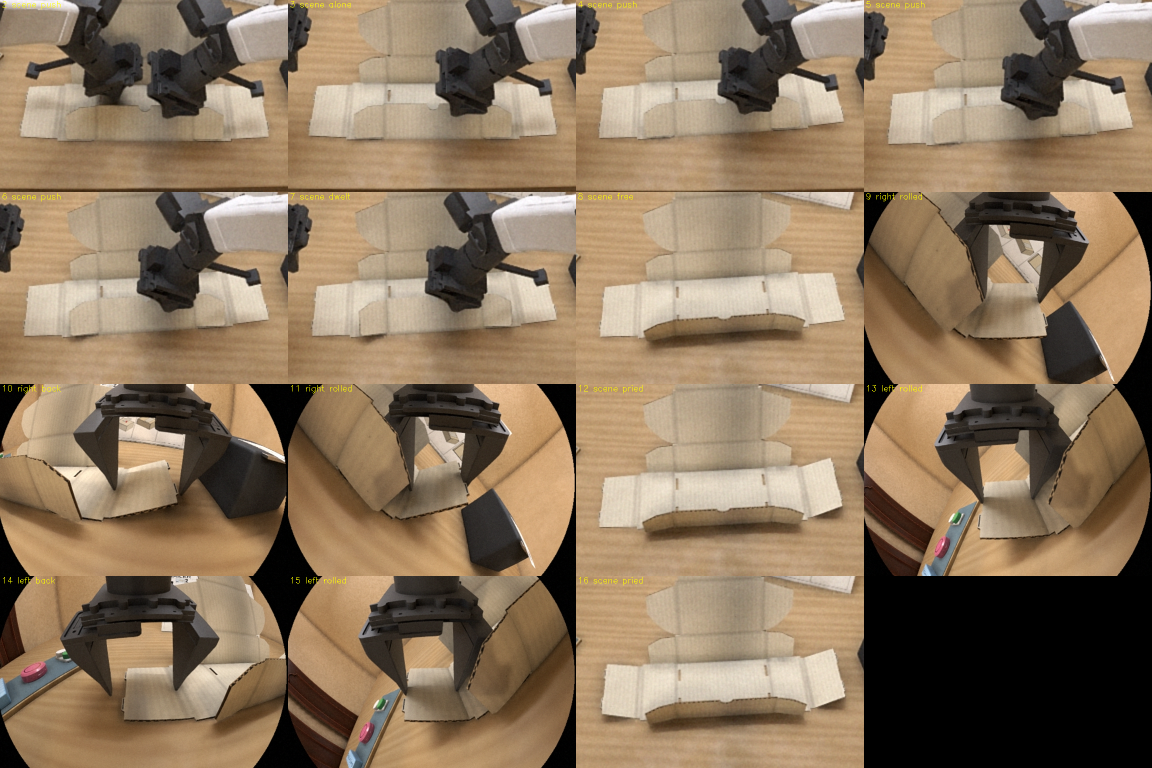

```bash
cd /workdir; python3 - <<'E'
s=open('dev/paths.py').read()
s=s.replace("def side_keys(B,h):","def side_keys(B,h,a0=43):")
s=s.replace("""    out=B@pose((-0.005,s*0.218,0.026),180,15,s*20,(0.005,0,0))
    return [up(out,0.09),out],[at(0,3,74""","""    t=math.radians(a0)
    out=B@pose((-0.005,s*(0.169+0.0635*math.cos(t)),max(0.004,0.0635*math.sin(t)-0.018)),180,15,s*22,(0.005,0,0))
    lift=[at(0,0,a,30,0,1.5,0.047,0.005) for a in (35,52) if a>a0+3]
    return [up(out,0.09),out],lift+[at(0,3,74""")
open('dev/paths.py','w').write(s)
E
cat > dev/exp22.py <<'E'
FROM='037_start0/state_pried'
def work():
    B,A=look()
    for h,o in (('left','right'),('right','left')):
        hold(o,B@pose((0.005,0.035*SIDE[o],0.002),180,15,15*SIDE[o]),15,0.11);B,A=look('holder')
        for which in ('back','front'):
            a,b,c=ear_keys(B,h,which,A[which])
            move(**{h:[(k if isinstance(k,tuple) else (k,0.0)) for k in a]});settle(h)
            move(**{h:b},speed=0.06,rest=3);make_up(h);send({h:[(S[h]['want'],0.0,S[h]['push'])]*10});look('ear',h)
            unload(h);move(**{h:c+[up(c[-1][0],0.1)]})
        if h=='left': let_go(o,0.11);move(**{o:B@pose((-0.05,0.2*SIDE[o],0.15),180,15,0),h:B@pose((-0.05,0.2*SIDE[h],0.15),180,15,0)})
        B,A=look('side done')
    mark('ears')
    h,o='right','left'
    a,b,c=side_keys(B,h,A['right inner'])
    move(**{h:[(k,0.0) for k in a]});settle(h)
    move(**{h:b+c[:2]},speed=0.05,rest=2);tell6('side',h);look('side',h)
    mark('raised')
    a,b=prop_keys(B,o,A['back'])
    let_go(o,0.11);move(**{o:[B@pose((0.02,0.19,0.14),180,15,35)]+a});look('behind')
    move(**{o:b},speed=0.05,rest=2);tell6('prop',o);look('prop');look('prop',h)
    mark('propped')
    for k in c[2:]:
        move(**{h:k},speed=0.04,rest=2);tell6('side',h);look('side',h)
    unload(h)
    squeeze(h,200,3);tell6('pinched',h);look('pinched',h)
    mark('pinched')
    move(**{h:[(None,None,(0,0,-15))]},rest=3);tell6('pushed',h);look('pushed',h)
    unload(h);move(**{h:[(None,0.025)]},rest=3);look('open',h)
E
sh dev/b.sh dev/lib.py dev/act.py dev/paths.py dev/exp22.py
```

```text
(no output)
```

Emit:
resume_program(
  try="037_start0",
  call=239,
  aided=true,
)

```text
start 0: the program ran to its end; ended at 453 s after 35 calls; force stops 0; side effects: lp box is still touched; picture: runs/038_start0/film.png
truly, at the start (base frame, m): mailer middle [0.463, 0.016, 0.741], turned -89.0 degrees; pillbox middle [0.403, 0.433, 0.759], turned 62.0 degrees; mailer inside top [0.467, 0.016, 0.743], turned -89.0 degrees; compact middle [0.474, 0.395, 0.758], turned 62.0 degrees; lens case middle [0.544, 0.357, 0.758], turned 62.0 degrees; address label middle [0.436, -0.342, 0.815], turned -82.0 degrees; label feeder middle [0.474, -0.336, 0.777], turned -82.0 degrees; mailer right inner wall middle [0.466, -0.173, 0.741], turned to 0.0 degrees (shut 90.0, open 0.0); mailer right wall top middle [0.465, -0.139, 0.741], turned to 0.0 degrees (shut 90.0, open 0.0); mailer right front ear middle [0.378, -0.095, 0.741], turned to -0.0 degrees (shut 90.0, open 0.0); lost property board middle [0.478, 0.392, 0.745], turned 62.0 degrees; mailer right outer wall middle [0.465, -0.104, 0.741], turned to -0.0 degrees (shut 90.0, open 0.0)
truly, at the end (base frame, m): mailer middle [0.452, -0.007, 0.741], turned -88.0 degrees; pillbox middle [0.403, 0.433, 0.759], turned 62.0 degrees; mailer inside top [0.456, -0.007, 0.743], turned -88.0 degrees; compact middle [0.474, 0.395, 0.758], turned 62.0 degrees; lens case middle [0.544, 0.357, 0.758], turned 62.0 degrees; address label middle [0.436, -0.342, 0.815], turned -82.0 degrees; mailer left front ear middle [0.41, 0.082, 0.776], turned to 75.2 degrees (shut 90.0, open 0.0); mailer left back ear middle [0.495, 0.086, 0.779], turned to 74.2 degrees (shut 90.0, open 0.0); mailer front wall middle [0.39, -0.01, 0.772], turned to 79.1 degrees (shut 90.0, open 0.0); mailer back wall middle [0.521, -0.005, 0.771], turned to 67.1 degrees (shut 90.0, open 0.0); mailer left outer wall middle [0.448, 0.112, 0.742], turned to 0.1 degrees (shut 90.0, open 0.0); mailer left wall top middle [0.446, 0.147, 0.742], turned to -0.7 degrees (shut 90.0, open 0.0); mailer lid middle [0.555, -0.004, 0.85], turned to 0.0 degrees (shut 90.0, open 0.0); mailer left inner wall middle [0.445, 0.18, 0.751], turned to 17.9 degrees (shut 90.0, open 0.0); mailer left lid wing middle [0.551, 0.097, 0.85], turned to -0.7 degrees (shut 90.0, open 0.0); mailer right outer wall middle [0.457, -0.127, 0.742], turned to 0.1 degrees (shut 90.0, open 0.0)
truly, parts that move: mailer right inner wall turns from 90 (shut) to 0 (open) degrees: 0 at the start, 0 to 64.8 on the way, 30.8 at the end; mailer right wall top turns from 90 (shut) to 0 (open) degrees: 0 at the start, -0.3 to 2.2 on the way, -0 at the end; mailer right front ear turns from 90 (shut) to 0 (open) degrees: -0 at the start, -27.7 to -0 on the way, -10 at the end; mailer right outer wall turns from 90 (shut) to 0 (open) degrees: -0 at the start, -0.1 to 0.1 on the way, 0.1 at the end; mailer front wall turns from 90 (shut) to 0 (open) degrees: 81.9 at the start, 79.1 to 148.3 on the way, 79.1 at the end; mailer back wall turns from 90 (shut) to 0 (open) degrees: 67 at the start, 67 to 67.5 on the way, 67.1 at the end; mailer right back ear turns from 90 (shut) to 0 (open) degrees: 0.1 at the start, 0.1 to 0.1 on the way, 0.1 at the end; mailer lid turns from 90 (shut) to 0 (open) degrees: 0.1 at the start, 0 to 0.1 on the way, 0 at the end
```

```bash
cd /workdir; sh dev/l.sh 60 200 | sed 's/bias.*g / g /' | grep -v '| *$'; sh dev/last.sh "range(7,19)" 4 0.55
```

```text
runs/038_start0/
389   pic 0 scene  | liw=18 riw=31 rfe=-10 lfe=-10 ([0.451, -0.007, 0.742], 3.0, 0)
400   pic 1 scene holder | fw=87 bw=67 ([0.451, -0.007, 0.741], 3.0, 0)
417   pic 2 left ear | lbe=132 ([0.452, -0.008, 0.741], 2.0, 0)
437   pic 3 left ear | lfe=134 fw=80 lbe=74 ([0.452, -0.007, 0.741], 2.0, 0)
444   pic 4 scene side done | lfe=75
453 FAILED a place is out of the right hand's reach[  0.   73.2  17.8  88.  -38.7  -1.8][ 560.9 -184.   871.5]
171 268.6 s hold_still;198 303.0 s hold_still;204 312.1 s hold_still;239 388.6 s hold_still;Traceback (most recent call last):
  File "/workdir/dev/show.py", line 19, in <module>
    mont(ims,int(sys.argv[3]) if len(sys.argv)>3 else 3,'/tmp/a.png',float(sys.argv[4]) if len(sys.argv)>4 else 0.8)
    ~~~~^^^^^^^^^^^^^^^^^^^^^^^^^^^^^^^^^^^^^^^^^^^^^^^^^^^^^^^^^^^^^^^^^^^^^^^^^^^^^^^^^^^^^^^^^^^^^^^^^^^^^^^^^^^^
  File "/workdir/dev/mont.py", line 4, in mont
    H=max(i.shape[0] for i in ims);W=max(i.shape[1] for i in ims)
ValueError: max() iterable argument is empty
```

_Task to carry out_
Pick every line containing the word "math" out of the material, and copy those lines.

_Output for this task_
    return [up(out,0.09),out],[at(0,3,74""","""    t=math.radians(a0)
    out=B@pose((-0.005,s*(0.169+0.0635*math.cos(t)),max(0.004,0.0635*math.sin(t)-0.018)),180,15,s*22,(0.005,0,0))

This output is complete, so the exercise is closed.